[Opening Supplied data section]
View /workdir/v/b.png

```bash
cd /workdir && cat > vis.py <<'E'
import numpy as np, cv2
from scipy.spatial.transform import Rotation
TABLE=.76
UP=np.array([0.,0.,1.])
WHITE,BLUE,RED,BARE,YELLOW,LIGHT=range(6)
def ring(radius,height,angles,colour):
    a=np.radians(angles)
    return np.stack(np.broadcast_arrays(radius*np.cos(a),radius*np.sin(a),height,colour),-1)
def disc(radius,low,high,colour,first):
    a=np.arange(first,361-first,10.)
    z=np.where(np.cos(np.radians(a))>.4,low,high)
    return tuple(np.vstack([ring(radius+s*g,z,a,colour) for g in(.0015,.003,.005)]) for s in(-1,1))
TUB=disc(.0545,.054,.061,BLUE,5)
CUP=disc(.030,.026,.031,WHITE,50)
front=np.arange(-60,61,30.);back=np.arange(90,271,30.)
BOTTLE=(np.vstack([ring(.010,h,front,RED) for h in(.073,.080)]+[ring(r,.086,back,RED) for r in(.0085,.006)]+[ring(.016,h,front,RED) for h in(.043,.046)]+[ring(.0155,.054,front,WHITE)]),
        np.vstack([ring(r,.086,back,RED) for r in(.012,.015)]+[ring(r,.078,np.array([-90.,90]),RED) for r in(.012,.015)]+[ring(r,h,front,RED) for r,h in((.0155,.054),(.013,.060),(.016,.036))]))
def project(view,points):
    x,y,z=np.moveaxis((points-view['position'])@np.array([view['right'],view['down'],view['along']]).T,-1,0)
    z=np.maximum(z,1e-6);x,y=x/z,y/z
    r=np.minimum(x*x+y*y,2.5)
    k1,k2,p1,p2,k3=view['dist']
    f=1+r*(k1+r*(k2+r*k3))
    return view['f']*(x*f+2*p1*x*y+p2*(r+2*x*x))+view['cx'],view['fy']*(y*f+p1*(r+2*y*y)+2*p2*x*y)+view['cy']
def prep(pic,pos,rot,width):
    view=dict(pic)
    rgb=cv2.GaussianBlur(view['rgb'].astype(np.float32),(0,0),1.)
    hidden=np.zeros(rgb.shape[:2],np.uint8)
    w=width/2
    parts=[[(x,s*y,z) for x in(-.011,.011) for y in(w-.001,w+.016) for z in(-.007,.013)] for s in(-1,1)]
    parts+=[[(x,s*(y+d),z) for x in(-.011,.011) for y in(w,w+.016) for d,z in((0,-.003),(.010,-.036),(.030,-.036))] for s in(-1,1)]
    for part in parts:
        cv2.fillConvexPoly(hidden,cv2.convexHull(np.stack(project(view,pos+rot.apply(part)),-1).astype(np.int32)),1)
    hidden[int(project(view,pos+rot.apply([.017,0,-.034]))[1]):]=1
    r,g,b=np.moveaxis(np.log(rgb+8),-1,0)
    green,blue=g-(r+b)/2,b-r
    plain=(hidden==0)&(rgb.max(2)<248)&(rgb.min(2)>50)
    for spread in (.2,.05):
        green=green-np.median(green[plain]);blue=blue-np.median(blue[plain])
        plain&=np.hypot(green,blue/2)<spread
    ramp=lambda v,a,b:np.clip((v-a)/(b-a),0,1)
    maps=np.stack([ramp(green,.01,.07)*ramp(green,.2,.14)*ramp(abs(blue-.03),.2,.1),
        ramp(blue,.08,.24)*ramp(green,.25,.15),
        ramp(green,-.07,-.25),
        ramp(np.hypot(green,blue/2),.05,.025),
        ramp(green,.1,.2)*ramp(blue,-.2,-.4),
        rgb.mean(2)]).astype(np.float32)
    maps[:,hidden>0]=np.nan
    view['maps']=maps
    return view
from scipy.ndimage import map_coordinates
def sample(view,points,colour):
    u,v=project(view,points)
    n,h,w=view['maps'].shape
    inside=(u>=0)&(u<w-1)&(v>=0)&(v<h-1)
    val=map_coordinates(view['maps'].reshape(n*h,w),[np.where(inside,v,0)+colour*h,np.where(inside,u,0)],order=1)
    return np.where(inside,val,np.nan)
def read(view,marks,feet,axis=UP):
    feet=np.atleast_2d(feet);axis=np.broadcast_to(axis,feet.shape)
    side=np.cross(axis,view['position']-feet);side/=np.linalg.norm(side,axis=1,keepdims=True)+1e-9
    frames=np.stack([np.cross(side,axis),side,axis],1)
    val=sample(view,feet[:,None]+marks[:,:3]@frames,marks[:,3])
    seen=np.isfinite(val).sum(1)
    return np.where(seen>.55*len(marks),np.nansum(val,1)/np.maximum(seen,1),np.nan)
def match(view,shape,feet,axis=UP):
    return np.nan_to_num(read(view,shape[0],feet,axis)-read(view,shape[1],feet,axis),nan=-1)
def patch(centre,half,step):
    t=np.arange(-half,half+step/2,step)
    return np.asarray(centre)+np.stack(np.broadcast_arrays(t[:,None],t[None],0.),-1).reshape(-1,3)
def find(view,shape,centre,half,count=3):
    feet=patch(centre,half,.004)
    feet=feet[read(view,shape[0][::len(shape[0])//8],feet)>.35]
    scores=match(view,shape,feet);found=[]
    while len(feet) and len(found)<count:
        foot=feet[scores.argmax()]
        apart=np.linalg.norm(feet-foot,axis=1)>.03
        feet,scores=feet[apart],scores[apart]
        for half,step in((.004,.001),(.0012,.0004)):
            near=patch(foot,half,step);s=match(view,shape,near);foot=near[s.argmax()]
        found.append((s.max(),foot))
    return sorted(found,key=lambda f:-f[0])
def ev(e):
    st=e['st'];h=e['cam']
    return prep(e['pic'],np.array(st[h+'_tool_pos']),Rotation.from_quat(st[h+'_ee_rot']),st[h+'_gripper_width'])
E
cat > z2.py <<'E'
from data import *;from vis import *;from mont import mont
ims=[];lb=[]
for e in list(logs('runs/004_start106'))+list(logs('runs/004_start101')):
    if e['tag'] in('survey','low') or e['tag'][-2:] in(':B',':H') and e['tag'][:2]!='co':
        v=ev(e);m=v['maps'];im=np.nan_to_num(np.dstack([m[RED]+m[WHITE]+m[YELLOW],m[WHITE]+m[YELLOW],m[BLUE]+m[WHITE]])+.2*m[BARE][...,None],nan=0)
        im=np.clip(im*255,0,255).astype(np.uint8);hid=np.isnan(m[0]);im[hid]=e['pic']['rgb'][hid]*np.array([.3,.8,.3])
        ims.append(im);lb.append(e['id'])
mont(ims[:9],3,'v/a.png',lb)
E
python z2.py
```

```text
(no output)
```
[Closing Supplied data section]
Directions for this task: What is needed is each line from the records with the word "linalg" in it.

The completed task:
    side=np.cross(axis,view['position']-feet);side/=np.linalg.norm(side,axis=1,keepdims=True)+1e-9
        apart=np.linalg.norm(feet-foot,axis=1)>.03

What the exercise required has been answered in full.